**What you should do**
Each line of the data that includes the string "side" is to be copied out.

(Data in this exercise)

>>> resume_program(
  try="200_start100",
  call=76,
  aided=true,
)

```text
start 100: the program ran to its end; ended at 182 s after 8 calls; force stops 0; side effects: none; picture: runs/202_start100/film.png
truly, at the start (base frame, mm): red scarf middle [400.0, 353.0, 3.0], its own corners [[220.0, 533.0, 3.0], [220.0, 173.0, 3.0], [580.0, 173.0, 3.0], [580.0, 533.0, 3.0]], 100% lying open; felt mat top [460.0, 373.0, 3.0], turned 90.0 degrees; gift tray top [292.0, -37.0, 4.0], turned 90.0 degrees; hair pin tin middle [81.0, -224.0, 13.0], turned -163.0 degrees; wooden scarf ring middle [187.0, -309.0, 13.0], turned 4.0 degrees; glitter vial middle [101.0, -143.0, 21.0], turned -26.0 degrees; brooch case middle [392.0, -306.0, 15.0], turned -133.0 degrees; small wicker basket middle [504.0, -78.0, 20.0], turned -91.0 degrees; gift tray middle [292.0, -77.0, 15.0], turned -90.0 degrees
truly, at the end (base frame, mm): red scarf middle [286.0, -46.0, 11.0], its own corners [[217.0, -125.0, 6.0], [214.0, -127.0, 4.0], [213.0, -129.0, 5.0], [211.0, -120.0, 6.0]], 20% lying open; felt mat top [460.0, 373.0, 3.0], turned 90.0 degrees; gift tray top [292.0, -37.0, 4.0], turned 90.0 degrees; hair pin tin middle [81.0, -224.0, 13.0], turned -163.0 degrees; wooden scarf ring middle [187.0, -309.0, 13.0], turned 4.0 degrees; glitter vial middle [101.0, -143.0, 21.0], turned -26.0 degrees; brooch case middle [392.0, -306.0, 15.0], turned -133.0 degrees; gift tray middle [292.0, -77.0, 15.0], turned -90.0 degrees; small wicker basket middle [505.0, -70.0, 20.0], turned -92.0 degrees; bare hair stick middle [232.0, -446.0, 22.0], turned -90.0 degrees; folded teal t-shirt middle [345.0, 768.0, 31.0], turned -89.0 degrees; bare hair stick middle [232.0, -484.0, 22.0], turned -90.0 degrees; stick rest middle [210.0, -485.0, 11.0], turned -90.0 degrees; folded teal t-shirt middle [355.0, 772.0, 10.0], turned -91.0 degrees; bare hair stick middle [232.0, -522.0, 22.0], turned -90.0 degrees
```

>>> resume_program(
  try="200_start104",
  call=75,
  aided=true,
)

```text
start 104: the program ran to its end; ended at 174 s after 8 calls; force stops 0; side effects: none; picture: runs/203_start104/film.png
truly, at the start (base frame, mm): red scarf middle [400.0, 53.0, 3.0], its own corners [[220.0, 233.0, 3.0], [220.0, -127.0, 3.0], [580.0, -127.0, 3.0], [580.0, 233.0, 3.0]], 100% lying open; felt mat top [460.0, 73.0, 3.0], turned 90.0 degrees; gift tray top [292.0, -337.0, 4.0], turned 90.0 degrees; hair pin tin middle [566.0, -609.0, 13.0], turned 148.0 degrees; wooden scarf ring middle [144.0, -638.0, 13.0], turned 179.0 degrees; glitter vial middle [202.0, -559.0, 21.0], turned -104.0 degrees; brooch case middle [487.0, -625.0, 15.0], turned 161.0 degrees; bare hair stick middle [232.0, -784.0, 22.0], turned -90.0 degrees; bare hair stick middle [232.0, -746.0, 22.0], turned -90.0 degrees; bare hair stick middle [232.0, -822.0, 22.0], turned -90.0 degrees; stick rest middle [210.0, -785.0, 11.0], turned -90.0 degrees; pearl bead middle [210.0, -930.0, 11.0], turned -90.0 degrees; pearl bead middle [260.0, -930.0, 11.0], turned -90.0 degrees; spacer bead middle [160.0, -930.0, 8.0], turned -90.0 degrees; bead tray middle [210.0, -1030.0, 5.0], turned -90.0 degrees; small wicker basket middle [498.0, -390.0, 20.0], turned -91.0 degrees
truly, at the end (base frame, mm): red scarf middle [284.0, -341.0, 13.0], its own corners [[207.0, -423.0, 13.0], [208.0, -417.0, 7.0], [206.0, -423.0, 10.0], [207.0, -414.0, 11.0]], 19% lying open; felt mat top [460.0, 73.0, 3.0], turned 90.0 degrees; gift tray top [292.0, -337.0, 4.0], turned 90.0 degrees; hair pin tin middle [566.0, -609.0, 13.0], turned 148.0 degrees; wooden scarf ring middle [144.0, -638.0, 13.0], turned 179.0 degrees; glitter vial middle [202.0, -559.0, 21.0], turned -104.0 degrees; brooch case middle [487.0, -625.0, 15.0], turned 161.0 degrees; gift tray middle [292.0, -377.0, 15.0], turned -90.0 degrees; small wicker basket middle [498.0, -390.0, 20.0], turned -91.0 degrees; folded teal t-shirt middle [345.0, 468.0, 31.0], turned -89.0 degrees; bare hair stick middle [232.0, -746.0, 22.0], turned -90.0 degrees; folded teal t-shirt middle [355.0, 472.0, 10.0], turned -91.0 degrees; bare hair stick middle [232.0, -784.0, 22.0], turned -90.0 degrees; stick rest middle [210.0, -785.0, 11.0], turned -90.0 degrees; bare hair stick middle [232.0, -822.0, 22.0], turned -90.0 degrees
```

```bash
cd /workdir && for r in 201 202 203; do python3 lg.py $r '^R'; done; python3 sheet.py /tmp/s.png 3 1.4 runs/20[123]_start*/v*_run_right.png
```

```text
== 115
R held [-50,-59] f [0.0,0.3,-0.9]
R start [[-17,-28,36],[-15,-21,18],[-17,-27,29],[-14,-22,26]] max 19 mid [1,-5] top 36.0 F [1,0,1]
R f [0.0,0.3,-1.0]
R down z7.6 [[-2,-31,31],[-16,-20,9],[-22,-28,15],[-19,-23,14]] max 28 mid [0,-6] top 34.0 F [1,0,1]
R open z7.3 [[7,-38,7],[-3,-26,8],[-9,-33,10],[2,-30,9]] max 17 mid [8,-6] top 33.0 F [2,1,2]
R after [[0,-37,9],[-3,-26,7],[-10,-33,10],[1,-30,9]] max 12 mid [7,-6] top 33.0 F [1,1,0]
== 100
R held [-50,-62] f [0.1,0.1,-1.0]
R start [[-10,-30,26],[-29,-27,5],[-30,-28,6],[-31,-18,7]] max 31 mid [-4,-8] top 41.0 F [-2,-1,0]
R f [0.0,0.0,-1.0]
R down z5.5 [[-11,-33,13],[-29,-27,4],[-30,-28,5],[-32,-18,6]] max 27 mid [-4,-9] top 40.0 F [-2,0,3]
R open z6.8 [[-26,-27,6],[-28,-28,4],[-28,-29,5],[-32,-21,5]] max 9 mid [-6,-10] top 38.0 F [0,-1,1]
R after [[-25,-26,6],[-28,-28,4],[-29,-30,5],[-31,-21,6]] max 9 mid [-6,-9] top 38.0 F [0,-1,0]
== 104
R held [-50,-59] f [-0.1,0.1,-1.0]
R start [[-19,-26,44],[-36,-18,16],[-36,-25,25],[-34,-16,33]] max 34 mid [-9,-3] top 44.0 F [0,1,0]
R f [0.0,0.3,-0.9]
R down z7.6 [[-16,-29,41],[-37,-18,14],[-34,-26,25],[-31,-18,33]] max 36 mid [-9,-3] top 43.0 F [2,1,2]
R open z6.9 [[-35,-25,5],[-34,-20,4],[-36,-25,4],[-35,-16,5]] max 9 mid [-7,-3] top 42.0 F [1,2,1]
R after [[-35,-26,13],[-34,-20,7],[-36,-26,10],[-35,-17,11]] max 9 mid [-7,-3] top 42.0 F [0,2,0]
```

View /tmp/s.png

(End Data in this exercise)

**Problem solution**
start 100: the program ran to its end; ended at 182 s after 8 calls; force stops 0; side effects: none; picture: runs/202_start100/film.png
start 104: the program ran to its end; ended at 174 s after 8 calls; force stops 0; side effects: none; picture: runs/203_start104/film.png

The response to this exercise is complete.